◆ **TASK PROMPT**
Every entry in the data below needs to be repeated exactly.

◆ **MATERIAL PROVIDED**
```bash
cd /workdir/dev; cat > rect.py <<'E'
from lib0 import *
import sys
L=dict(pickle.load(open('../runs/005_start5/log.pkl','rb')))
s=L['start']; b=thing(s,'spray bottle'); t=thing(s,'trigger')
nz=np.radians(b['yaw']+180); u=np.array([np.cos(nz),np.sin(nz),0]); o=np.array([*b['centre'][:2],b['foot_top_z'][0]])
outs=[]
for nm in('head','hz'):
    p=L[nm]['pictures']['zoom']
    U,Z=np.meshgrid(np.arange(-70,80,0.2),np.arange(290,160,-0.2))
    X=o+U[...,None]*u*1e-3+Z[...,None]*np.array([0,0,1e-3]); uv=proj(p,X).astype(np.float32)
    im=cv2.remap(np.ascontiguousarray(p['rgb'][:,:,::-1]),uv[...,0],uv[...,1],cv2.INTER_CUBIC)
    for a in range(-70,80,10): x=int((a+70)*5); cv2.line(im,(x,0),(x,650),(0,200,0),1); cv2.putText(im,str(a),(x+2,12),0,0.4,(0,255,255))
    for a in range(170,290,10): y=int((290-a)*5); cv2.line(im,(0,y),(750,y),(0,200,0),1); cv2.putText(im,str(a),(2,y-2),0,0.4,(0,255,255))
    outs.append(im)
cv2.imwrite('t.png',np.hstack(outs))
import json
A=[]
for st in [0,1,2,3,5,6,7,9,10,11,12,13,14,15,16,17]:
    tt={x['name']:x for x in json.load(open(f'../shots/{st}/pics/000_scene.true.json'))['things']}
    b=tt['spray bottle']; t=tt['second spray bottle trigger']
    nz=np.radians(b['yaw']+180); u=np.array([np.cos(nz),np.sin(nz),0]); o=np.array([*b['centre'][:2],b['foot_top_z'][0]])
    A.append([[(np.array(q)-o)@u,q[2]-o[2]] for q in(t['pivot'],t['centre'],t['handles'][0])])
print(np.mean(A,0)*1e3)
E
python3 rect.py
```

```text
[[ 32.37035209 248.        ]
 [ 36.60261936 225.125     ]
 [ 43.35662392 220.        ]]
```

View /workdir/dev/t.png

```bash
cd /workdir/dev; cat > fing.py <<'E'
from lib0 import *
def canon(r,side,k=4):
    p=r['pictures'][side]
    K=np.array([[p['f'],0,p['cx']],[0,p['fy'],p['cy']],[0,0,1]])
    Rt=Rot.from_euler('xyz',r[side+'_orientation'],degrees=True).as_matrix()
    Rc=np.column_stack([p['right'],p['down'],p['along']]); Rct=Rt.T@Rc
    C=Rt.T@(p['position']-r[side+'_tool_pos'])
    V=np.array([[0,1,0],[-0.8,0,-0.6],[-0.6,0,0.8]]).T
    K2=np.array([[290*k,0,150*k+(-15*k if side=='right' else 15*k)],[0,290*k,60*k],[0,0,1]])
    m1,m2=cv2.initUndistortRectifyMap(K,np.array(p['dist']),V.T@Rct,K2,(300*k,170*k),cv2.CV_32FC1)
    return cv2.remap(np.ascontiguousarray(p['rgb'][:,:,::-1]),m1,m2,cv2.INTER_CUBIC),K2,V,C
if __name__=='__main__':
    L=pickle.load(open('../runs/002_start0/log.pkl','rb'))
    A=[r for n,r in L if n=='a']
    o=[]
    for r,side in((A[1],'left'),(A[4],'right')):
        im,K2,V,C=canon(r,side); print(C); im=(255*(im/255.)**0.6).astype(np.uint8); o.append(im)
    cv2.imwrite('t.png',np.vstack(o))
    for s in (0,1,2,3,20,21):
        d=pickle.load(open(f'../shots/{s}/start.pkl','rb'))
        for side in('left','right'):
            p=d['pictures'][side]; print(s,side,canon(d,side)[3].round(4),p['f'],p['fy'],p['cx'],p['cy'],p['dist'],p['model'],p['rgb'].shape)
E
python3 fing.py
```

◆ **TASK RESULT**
```bash
cd /workdir/dev; cat > rect.py <<'E'
from lib0 import *
import sys
L=dict(pickle.load(open('../runs/005_start5/log.pkl','rb')))
s=L['start']; b=thing(s,'spray bottle'); t=thing(s,'trigger')
nz=np.radians(b['yaw']+180); u=np.array([np.cos(nz),np.sin(nz),0]); o=np.array([*b['centre'][:2],b['foot_top_z'][0]])
outs=[]
for nm in('head','hz'):
    p=L[nm]['pictures']['zoom']
    U,Z=np.meshgrid(np.arange(-70,80,0.2),np.arange(290,160,-0.2))
    X=o+U[...,None]*u*1e-3+Z[...,None]*np.array([0,0,1e-3]); uv=proj(p,X).astype(np.float32)
    im=cv2.remap(np.ascontiguousarray(p['rgb'][:,:,::-1]),uv[...,0],uv[...,1],cv2.INTER_CUBIC)
    for a in range(-70,80,10): x=int((a+70)*5); cv2.line(im,(x,0),(x,650),(0,200,0),1); cv2.putText(im,str(a),(x+2,12),0,0.4,(0,255,255))
    for a in range(170,290,10): y=int((290-a)*5); cv2.line(im,(0,y),(750,y),(0,200,0),1); cv2.putText(im,str(a),(2,y-2),0,0.4,(0,255,255))
    outs.append(im)
cv2.imwrite('t.png',np.hstack(outs))
import json
A=[]
for st in [0,1,2,3,5,6,7,9,10,11,12,13,14,15,16,17]:
    tt={x['name']:x for x in json.load(open(f'../shots/{st}/pics/000_scene.true.json'))['things']}
    b=tt['spray bottle']; t=tt['second spray bottle trigger']
    nz=np.radians(b['yaw']+180); u=np.array([np.cos(nz),np.sin(nz),0]); o=np.array([*b['centre'][:2],b['foot_top_z'][0]])
    A.append([[(np.array(q)-o)@u,q[2]-o[2]] for q in(t['pivot'],t['centre'],t['handles'][0])])
print(np.mean(A,0)*1e3)
E
python3 rect.py
```

```text
[[ 32.37035209 248.        ]
 [ 36.60261936 225.125     ]
 [ 43.35662392 220.        ]]
```

View /workdir/dev/t.png

```bash
cd /workdir/dev; cat > fing.py <<'E'
from lib0 import *
def canon(r,side,k=4):
    p=r['pictures'][side]
    K=np.array([[p['f'],0,p['cx']],[0,p['fy'],p['cy']],[0,0,1]])
    Rt=Rot.from_euler('xyz',r[side+'_orientation'],degrees=True).as_matrix()
    Rc=np.column_stack([p['right'],p['down'],p['along']]); Rct=Rt.T@Rc
    C=Rt.T@(p['position']-r[side+'_tool_pos'])
    V=np.array([[0,1,0],[-0.8,0,-0.6],[-0.6,0,0.8]]).T
    K2=np.array([[290*k,0,150*k+(-15*k if side=='right' else 15*k)],[0,290*k,60*k],[0,0,1]])
    m1,m2=cv2.initUndistortRectifyMap(K,np.array(p['dist']),V.T@Rct,K2,(300*k,170*k),cv2.CV_32FC1)
    return cv2.remap(np.ascontiguousarray(p['rgb'][:,:,::-1]),m1,m2,cv2.INTER_CUBIC),K2,V,C
if __name__=='__main__':
    L=pickle.load(open('../runs/002_start0/log.pkl','rb'))
    A=[r for n,r in L if n=='a']
    o=[]
    for r,side in((A[1],'left'),(A[4],'right')):
        im,K2,V,C=canon(r,side); print(C); im=(255*(im/255.)**0.6).astype(np.uint8); o.append(im)
    cv2.imwrite('t.png',np.vstack(o))
    for s in (0,1,2,3,20,21):
        d=pickle.load(open(f'../shots/{s}/start.pkl','rb'))
        for side in('left','right'):
            p=d['pictures'][side]; print(s,side,canon(d,side)[3].round(4),p['f'],p['fy'],p['cx'],p['cy'],p['dist'],p['model'],p['rgb'].shape)
E
python3 fing.py
```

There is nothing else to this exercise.